Even this bitter realization he strove to gather into his resignation;
he had grown prematurely wise and learned, and had taught himself to
accept in submission the apparently unjust decree of destiny.

But sometimes when he came home tired and weary at nightfall and laid
his head, full of aching thoughts, on his pillow to rest, capricious
fate released him from his skeptic views of life; the hard lines faded
from around his handsome mouth, and a slow smile, as of old, crept back
there from its exile, for when he was tired or sad, a fair vision
invariably stood beside him and smoothed away the traces of care from
his face.
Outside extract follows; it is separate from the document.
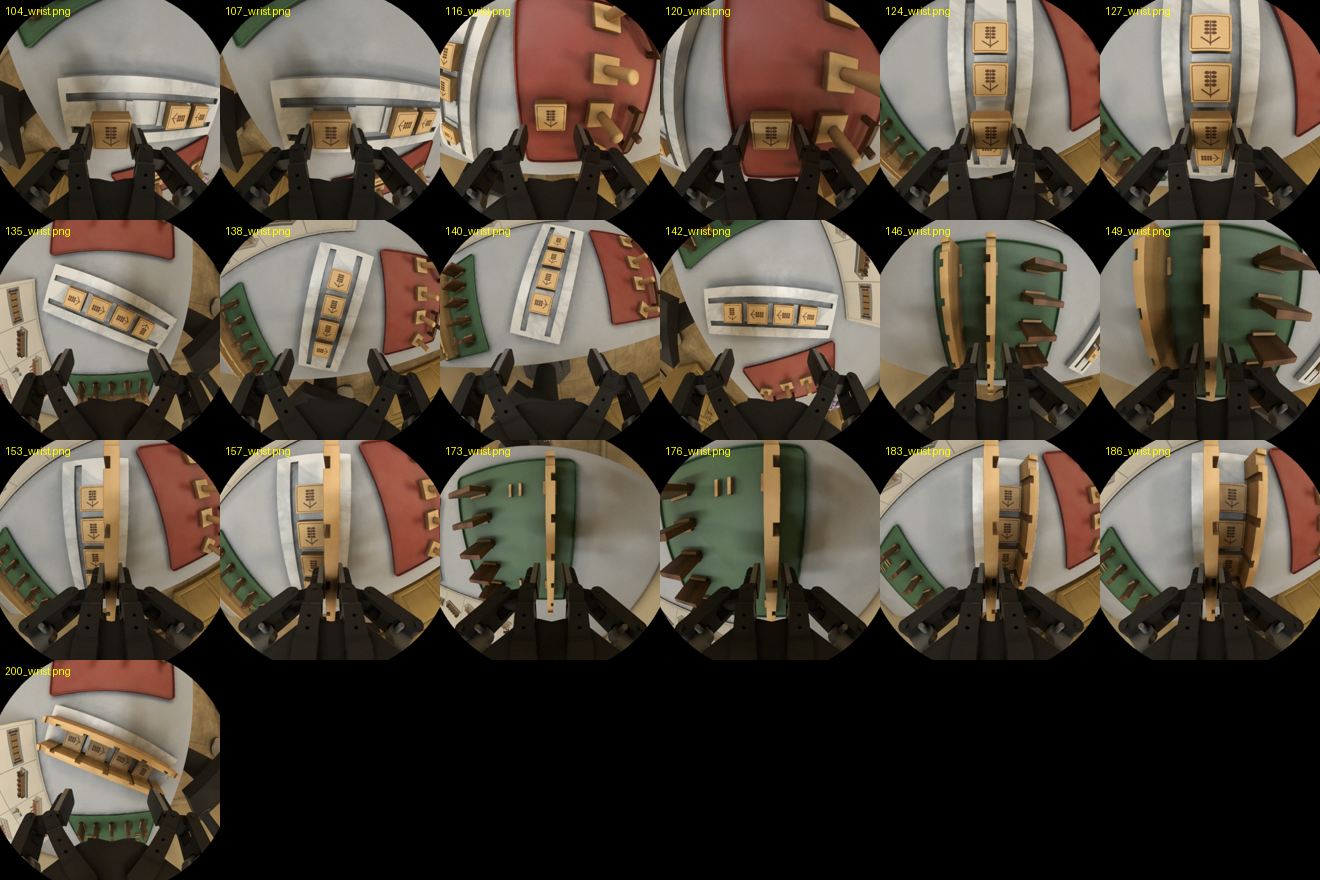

He could feel the velvety touch of her dainty hands, and see
the beauty of her consoling smile whenever he closed his eyes in a weary
doze on the reality of his present life, but when he raised his lids the
spell broke suddenly, and New York and Ottawa were a hopeless distance
of cruel miles apart.

He had never once doubted that Vivian Standish would deliver his parting
message, and the only bitterness of his better life had been her
silence, cold and cruel, after that appeal his heart had made, before
leaving. But now the thought struck him all at once: may be she had
never received this little messenger of his devotion. Could any man so
base as Vivian Standish had proved himself to be, commit, by the merest
chance, an honest or a just action? He doubted it; at least he gave
himself the benefit of the new uncertainty, and resolved to work out
this intricate problem to its bitter end or die in the attempt.